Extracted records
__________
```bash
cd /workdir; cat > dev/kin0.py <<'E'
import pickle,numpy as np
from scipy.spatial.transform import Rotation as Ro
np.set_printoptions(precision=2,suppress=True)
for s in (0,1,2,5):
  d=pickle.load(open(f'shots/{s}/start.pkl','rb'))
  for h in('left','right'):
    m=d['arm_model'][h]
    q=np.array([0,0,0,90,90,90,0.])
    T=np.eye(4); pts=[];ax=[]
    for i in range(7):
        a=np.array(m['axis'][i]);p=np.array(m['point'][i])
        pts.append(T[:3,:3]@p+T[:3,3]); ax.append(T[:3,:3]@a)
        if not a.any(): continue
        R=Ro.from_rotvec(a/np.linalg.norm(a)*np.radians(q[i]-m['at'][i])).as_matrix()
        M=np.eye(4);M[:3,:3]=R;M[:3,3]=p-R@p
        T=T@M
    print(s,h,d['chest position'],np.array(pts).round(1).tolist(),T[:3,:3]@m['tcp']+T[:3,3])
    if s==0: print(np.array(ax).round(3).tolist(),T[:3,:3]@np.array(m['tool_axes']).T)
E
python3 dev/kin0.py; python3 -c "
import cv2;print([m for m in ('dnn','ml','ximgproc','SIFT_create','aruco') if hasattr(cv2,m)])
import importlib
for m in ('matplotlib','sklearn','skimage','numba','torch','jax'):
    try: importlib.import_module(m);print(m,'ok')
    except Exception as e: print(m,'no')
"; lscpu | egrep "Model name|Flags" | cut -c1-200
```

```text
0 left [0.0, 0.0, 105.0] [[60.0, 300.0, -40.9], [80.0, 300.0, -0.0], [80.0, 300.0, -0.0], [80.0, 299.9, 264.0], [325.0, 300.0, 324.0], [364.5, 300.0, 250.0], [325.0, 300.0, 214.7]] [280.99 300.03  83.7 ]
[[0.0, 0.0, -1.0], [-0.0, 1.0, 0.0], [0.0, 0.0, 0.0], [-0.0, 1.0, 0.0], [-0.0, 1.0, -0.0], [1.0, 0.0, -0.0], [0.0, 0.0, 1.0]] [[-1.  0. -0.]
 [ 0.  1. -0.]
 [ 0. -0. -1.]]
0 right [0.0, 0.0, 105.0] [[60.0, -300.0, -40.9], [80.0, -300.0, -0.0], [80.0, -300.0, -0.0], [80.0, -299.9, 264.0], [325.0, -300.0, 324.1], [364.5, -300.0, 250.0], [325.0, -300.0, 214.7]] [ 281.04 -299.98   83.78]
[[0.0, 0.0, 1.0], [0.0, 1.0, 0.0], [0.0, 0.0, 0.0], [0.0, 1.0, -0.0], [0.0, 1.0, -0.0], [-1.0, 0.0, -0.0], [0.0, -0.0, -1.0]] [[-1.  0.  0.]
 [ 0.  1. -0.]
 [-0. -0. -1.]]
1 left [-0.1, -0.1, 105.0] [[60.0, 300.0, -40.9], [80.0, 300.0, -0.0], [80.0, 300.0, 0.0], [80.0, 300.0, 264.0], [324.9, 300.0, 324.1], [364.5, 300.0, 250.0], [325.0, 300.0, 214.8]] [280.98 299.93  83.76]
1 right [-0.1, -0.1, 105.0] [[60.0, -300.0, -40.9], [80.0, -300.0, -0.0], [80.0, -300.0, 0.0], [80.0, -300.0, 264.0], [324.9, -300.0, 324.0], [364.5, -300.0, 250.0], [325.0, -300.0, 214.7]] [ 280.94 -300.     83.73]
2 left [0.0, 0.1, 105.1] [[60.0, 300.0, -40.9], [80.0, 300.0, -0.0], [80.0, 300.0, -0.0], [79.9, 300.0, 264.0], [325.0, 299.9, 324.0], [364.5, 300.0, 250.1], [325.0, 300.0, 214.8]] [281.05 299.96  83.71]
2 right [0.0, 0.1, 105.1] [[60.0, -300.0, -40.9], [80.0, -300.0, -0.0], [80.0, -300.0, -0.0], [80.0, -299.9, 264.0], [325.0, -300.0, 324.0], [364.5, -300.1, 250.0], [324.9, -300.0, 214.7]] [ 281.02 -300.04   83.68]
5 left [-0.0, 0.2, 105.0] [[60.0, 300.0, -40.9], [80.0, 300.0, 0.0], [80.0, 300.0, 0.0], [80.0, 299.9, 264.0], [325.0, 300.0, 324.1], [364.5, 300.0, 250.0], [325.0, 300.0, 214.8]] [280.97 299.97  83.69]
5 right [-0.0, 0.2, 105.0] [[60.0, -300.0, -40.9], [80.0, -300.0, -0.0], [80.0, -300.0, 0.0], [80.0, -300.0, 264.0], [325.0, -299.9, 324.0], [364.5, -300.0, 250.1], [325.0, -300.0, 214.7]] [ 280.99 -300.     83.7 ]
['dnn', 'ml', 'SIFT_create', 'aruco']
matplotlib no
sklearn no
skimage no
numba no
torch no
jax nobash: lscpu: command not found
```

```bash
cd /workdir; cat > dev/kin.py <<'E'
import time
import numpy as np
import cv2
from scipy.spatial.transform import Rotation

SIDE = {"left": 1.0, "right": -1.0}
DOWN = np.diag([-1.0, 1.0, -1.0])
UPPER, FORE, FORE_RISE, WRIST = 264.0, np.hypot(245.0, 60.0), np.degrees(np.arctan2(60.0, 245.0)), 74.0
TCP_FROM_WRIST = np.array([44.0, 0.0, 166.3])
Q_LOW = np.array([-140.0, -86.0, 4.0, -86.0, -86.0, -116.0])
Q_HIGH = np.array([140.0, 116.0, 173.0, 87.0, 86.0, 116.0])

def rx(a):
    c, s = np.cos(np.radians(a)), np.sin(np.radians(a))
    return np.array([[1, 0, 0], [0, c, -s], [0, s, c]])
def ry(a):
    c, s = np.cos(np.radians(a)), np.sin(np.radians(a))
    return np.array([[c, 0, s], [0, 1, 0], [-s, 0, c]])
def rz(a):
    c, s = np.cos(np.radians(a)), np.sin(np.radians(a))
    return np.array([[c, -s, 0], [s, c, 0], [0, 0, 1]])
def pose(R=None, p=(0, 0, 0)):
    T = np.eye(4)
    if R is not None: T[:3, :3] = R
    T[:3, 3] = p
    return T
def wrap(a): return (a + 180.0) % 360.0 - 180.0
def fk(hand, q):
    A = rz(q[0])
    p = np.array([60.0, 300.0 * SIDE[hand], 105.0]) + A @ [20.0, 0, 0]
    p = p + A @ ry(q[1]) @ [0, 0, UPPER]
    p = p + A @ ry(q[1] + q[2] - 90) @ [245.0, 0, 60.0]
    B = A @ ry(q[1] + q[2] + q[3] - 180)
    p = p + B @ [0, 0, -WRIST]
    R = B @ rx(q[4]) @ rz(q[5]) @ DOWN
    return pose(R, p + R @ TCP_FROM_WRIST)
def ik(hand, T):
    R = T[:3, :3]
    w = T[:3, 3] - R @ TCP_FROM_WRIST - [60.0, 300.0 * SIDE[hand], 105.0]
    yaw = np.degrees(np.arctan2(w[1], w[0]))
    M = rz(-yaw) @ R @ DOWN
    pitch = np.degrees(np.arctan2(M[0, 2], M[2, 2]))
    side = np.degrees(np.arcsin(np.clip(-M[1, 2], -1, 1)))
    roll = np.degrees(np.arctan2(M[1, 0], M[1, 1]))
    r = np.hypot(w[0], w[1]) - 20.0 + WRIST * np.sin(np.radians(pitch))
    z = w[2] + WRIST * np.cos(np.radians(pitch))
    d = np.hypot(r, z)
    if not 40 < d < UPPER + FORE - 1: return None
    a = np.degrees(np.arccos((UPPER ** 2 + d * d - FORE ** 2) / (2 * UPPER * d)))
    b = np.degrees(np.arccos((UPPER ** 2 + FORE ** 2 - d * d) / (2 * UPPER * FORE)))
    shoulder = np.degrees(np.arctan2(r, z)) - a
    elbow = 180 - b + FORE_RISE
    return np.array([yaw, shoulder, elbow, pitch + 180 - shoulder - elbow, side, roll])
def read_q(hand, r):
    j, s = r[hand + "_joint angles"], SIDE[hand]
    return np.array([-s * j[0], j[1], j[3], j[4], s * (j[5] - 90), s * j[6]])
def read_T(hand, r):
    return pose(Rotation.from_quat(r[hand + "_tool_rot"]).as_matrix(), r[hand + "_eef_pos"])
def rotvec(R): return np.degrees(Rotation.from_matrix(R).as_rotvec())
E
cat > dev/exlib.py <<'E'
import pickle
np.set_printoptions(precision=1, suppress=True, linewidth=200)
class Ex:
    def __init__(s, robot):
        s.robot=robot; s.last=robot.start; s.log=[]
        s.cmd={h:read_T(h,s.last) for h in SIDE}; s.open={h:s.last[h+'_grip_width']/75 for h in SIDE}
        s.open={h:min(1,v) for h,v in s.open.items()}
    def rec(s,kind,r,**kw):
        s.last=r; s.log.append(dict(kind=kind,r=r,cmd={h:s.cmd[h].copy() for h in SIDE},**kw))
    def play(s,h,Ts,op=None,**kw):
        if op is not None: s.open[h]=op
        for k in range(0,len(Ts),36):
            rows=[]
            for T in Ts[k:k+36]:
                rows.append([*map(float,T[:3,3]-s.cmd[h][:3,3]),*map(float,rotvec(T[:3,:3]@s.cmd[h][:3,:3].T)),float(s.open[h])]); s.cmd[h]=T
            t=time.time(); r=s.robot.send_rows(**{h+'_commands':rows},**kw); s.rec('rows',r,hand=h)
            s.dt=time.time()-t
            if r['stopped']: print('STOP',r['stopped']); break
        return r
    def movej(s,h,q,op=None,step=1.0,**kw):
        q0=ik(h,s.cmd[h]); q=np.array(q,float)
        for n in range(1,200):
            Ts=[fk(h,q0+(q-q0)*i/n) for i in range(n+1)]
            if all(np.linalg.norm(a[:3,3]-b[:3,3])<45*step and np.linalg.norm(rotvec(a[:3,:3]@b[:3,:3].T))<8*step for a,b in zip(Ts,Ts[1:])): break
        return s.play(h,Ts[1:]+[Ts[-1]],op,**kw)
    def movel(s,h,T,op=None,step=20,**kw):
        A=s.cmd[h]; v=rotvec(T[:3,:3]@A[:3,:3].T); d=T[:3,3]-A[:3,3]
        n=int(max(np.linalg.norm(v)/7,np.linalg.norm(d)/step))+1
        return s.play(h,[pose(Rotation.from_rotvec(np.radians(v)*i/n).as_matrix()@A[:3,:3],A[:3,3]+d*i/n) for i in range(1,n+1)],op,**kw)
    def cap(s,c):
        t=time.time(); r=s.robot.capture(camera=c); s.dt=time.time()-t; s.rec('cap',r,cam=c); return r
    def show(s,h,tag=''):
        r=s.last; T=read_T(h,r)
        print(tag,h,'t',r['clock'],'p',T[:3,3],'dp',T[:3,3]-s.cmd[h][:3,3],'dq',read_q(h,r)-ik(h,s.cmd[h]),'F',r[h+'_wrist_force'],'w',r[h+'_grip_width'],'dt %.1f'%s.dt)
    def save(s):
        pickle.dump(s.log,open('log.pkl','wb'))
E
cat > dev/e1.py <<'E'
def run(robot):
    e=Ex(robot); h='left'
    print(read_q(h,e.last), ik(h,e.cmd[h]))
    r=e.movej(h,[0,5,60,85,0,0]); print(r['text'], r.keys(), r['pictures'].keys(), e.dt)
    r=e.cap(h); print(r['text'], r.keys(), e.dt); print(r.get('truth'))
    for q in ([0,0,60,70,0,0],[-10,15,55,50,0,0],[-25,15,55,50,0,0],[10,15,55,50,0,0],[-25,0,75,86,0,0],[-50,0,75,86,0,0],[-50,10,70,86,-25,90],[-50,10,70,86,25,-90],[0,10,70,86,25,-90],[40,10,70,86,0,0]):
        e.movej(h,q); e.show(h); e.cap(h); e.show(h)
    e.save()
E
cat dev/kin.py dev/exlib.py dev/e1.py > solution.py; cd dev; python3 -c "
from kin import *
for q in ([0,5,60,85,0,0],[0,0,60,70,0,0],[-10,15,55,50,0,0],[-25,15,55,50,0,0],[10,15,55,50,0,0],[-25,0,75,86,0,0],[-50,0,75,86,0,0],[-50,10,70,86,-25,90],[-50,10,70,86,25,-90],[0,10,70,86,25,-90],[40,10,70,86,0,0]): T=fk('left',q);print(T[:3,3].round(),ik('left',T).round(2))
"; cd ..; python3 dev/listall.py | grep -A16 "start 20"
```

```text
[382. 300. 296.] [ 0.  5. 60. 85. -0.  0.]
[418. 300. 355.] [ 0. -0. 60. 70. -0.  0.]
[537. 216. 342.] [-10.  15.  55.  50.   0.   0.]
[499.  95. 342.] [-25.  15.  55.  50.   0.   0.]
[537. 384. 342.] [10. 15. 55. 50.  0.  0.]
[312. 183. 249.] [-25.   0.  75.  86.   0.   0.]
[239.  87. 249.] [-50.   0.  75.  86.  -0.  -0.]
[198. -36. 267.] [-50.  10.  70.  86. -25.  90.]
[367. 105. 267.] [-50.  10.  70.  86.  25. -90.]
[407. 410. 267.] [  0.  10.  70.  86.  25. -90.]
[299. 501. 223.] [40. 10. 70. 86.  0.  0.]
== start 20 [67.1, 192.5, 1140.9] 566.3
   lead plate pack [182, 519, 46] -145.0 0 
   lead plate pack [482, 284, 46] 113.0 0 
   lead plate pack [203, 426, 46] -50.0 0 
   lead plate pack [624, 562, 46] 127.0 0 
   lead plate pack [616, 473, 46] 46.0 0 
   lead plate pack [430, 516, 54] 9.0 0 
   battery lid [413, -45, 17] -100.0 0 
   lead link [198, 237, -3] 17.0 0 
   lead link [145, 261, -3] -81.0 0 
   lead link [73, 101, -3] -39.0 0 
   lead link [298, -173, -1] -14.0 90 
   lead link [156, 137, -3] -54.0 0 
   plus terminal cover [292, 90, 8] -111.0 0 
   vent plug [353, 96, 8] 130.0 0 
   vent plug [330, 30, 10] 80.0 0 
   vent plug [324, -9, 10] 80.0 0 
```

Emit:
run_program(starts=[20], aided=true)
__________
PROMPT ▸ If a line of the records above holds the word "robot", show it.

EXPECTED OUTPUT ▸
    def __init__(s, robot):
        s.robot=robot; s.last=robot.start; s.log=[]
            t=time.time(); r=s.robot.send_rows(**{h+'_commands':rows},**kw); s.rec('rows',r,hand=h)
        t=time.time(); r=s.robot.capture(camera=c); s.dt=time.time()-t; s.rec('cap',r,cam=c); return r
def run(robot):
    e=Ex(robot); h='left'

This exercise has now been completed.